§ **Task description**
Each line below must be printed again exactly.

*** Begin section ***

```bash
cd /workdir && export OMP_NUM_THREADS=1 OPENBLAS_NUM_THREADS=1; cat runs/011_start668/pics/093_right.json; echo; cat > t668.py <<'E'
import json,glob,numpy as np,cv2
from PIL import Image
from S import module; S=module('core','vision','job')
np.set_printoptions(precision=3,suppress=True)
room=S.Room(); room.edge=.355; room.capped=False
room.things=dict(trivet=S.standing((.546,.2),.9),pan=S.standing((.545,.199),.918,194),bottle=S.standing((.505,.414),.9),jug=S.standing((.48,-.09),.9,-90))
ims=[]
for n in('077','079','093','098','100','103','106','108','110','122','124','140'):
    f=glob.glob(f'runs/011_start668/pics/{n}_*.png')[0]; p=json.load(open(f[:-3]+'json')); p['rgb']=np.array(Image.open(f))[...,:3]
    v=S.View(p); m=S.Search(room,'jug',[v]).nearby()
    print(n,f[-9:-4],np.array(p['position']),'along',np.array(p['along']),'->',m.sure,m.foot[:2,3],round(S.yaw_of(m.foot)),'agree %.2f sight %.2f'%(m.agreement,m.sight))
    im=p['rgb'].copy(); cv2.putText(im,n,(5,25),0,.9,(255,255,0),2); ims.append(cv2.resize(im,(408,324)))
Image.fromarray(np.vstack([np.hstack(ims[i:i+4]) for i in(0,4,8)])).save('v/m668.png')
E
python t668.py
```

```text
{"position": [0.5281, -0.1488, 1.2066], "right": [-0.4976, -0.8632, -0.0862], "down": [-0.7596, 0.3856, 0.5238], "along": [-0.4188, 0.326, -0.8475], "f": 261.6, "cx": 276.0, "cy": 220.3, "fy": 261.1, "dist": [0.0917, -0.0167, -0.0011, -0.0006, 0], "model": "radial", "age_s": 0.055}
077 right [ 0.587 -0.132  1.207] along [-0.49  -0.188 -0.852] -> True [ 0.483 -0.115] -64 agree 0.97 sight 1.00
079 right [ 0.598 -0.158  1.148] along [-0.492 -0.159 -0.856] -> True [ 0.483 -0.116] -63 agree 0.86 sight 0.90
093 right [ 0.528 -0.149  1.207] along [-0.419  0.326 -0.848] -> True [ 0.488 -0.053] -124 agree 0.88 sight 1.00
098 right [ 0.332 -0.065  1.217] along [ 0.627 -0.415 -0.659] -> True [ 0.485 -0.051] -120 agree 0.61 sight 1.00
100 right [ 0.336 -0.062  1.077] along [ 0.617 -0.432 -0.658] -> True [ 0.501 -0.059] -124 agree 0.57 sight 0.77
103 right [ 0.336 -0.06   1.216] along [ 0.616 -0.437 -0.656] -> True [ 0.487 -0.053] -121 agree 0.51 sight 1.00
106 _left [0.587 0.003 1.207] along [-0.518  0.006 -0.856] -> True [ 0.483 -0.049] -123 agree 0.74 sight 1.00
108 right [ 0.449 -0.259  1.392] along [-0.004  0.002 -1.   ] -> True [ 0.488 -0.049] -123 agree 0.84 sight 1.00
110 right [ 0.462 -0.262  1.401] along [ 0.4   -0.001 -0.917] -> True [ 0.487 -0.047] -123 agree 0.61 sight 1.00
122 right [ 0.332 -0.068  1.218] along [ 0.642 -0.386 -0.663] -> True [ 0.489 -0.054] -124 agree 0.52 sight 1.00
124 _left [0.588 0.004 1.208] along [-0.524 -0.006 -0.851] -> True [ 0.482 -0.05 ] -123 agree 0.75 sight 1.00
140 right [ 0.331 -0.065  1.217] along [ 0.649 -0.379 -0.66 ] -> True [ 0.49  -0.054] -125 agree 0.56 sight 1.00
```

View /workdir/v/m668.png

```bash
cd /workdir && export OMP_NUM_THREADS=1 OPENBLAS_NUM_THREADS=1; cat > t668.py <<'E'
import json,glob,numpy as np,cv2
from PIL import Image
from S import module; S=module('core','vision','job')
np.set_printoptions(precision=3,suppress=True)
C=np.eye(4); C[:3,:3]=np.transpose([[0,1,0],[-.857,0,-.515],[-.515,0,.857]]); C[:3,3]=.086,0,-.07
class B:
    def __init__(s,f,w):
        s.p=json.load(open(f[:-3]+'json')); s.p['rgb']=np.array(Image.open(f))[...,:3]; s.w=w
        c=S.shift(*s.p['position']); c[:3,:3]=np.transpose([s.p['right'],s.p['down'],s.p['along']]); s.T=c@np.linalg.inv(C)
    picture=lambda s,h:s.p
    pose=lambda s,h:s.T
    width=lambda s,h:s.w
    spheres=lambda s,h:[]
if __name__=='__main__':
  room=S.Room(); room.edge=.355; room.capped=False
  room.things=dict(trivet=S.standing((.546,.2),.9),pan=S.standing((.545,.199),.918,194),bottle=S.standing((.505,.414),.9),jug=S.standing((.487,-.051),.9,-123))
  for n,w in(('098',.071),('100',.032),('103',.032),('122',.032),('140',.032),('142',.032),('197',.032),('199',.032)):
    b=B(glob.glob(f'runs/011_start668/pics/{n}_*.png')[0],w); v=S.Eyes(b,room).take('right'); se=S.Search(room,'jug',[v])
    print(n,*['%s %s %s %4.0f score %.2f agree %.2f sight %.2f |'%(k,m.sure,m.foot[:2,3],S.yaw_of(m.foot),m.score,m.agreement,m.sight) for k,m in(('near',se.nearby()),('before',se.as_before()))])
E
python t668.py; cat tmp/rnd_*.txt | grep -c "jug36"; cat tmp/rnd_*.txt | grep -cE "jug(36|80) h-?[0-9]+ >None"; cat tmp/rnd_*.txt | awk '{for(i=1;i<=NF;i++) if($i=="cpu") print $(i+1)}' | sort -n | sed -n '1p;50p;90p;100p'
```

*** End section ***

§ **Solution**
```bash
cd /workdir && export OMP_NUM_THREADS=1 OPENBLAS_NUM_THREADS=1; cat runs/011_start668/pics/093_right.json; echo; cat > t668.py <<'E'
import json,glob,numpy as np,cv2
from PIL import Image
from S import module; S=module('core','vision','job')
np.set_printoptions(precision=3,suppress=True)
room=S.Room(); room.edge=.355; room.capped=False
room.things=dict(trivet=S.standing((.546,.2),.9),pan=S.standing((.545,.199),.918,194),bottle=S.standing((.505,.414),.9),jug=S.standing((.48,-.09),.9,-90))
ims=[]
for n in('077','079','093','098','100','103','106','108','110','122','124','140'):
    f=glob.glob(f'runs/011_start668/pics/{n}_*.png')[0]; p=json.load(open(f[:-3]+'json')); p['rgb']=np.array(Image.open(f))[...,:3]
    v=S.View(p); m=S.Search(room,'jug',[v]).nearby()
    print(n,f[-9:-4],np.array(p['position']),'along',np.array(p['along']),'->',m.sure,m.foot[:2,3],round(S.yaw_of(m.foot)),'agree %.2f sight %.2f'%(m.agreement,m.sight))
    im=p['rgb'].copy(); cv2.putText(im,n,(5,25),0,.9,(255,255,0),2); ims.append(cv2.resize(im,(408,324)))
Image.fromarray(np.vstack([np.hstack(ims[i:i+4]) for i in(0,4,8)])).save('v/m668.png')
E
python t668.py
```

```text
{"position": [0.5281, -0.1488, 1.2066], "right": [-0.4976, -0.8632, -0.0862], "down": [-0.7596, 0.3856, 0.5238], "along": [-0.4188, 0.326, -0.8475], "f": 261.6, "cx": 276.0, "cy": 220.3, "fy": 261.1, "dist": [0.0917, -0.0167, -0.0011, -0.0006, 0], "model": "radial", "age_s": 0.055}
077 right [ 0.587 -0.132  1.207] along [-0.49  -0.188 -0.852] -> True [ 0.483 -0.115] -64 agree 0.97 sight 1.00
079 right [ 0.598 -0.158  1.148] along [-0.492 -0.159 -0.856] -> True [ 0.483 -0.116] -63 agree 0.86 sight 0.90
093 right [ 0.528 -0.149  1.207] along [-0.419  0.326 -0.848] -> True [ 0.488 -0.053] -124 agree 0.88 sight 1.00
098 right [ 0.332 -0.065  1.217] along [ 0.627 -0.415 -0.659] -> True [ 0.485 -0.051] -120 agree 0.61 sight 1.00
100 right [ 0.336 -0.062  1.077] along [ 0.617 -0.432 -0.658] -> True [ 0.501 -0.059] -124 agree 0.57 sight 0.77
103 right [ 0.336 -0.06   1.216] along [ 0.616 -0.437 -0.656] -> True [ 0.487 -0.053] -121 agree 0.51 sight 1.00
106 _left [0.587 0.003 1.207] along [-0.518  0.006 -0.856] -> True [ 0.483 -0.049] -123 agree 0.74 sight 1.00
108 right [ 0.449 -0.259  1.392] along [-0.004  0.002 -1.   ] -> True [ 0.488 -0.049] -123 agree 0.84 sight 1.00
110 right [ 0.462 -0.262  1.401] along [ 0.4   -0.001 -0.917] -> True [ 0.487 -0.047] -123 agree 0.61 sight 1.00
122 right [ 0.332 -0.068  1.218] along [ 0.642 -0.386 -0.663] -> True [ 0.489 -0.054] -124 agree 0.52 sight 1.00
124 _left [0.588 0.004 1.208] along [-0.524 -0.006 -0.851] -> True [ 0.482 -0.05 ] -123 agree 0.75 sight 1.00
140 right [ 0.331 -0.065  1.217] along [ 0.649 -0.379 -0.66 ] -> True [ 0.49  -0.054] -125 agree 0.56 sight 1.00
```

View /workdir/v/m668.png

```bash
cd /workdir && export OMP_NUM_THREADS=1 OPENBLAS_NUM_THREADS=1; cat > t668.py <<'E'
import json,glob,numpy as np,cv2
from PIL import Image
from S import module; S=module('core','vision','job')
np.set_printoptions(precision=3,suppress=True)
C=np.eye(4); C[:3,:3]=np.transpose([[0,1,0],[-.857,0,-.515],[-.515,0,.857]]); C[:3,3]=.086,0,-.07
class B:
    def __init__(s,f,w):
        s.p=json.load(open(f[:-3]+'json')); s.p['rgb']=np.array(Image.open(f))[...,:3]; s.w=w
        c=S.shift(*s.p['position']); c[:3,:3]=np.transpose([s.p['right'],s.p['down'],s.p['along']]); s.T=c@np.linalg.inv(C)
    picture=lambda s,h:s.p
    pose=lambda s,h:s.T
    width=lambda s,h:s.w
    spheres=lambda s,h:[]
if __name__=='__main__':
  room=S.Room(); room.edge=.355; room.capped=False
  room.things=dict(trivet=S.standing((.546,.2),.9),pan=S.standing((.545,.199),.918,194),bottle=S.standing((.505,.414),.9),jug=S.standing((.487,-.051),.9,-123))
  for n,w in(('098',.071),('100',.032),('103',.032),('122',.032),('140',.032),('142',.032),('197',.032),('199',.032)):
    b=B(glob.glob(f'runs/011_start668/pics/{n}_*.png')[0],w); v=S.Eyes(b,room).take('right'); se=S.Search(room,'jug',[v])
    print(n,*['%s %s %s %4.0f score %.2f agree %.2f sight %.2f |'%(k,m.sure,m.foot[:2,3],S.yaw_of(m.foot),m.score,m.agreement,m.sight) for k,m in(('near',se.nearby()),('before',se.as_before()))])
E
python t668.py; cat tmp/rnd_*.txt | grep -c "jug36"; cat tmp/rnd_*.txt | grep -cE "jug(36|80) h-?[0-9]+ >None"; cat tmp/rnd_*.txt | awk '{for(i=1;i<=NF;i++) if($i=="cpu") print $(i+1)}' | sort -n | sed -n '1p;50p;90p;100p'
```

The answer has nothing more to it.